Me contó que paseando un día por la Concha se encontró con el cardenal Suquía, jubilado ya, que también caminaba por la avenida de los tamarindos. Conversaron unos minutos. Más tarde, por la misma avenida, avanzaba el obispo Setien, con quien habló otro rato. Es curioso, me decía, que entre ellos dos no se hablaban prácticamente por tener puntos de vista contrapuestos sobre el conflicto vasco, y él podía hablar tranquilamente con ambos.

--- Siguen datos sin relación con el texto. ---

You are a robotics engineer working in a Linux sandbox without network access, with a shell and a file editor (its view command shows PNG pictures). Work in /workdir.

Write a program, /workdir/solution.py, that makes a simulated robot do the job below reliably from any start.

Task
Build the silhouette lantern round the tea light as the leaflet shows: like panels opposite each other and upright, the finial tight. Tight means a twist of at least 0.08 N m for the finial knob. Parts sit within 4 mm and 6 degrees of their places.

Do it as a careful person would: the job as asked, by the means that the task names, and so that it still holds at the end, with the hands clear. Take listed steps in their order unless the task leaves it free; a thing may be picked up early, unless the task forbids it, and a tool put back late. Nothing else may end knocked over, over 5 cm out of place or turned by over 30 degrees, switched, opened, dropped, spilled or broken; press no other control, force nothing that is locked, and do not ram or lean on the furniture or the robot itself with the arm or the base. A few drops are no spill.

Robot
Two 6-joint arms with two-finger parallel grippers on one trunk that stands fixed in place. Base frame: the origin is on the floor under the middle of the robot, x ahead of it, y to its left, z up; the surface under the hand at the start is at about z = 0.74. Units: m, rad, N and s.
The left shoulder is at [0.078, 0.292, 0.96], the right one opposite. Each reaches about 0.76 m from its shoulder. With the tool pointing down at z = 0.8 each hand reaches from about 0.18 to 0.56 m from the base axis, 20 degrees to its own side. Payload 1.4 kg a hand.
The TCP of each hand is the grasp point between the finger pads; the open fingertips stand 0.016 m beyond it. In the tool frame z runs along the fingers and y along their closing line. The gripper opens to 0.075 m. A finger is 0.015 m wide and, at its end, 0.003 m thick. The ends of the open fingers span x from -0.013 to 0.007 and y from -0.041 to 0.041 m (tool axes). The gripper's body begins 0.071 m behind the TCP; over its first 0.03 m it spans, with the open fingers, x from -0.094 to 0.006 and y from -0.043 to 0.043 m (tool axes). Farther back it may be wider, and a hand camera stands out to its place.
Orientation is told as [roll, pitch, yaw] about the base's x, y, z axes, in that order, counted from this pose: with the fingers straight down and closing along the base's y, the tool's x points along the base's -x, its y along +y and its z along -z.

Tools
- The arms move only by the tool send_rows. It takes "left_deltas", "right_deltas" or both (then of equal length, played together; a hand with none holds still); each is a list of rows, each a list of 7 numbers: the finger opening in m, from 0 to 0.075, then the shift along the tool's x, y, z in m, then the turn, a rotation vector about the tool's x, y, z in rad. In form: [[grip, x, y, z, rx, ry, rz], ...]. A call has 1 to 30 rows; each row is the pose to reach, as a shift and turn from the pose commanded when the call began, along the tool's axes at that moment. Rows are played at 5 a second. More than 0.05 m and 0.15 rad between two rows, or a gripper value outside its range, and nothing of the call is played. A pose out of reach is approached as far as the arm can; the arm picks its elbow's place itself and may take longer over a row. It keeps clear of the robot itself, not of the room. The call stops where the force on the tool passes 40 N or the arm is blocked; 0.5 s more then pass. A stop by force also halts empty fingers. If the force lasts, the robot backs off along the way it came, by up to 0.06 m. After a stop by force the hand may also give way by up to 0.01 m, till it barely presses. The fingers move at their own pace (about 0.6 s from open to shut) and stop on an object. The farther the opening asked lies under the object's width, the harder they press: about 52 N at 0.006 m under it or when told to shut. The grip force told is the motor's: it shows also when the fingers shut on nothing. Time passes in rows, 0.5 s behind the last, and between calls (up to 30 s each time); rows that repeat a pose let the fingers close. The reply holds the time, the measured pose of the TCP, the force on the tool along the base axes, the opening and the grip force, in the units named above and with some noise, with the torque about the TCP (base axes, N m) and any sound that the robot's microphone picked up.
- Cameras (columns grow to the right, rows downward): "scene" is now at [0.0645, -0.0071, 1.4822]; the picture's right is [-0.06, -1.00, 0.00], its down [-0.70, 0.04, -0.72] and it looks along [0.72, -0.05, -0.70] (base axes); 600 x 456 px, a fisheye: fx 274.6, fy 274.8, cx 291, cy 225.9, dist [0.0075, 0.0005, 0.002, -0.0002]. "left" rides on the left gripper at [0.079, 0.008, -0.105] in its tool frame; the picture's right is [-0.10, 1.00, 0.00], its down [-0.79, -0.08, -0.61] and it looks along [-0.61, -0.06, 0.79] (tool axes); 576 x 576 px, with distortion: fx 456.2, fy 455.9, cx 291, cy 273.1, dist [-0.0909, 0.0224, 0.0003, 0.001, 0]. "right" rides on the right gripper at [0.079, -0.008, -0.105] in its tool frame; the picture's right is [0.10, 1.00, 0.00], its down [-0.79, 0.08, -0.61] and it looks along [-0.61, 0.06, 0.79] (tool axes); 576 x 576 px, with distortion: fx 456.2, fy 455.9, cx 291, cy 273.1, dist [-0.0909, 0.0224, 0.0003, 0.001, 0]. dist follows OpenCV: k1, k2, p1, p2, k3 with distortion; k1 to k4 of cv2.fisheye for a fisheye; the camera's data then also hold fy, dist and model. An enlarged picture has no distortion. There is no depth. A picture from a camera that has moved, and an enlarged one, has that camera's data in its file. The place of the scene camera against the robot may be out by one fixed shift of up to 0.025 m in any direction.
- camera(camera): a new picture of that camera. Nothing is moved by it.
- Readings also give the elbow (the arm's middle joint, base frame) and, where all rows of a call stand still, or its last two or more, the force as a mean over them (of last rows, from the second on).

¿Por qué ETA asesinó a Ernest Lluch? Porque estorbaba y era un puente de diálogo entre vascos y españoles, entre los vascos y también entre catalanes y vascos. Se puede relacionar su muerte con aquel grito mitinero en San Sebastián durante la tregua de 1999 cuando en una plaza de Donosti se encaró con cientos de abertzales y simpatizantes de ETA: “Gritad, porque mientras gritáis no mataréis... No saben que han cambiado las cosas, que ha llegado la democracia y la libertad a este país... Estas son las primeras elecciones en las que no va a ser asesinado nadie”.

En la conversación que tuvimos la víspera de su asesinato le sugerí que no fuera a San Sebastián durante el fin de semana. No sospechábamos que en las próximas horas caería a pocos metros. Lo mataron porque se expresaba con racionalidad sin que nadie tuviera que renunciar a sus propias convicciones.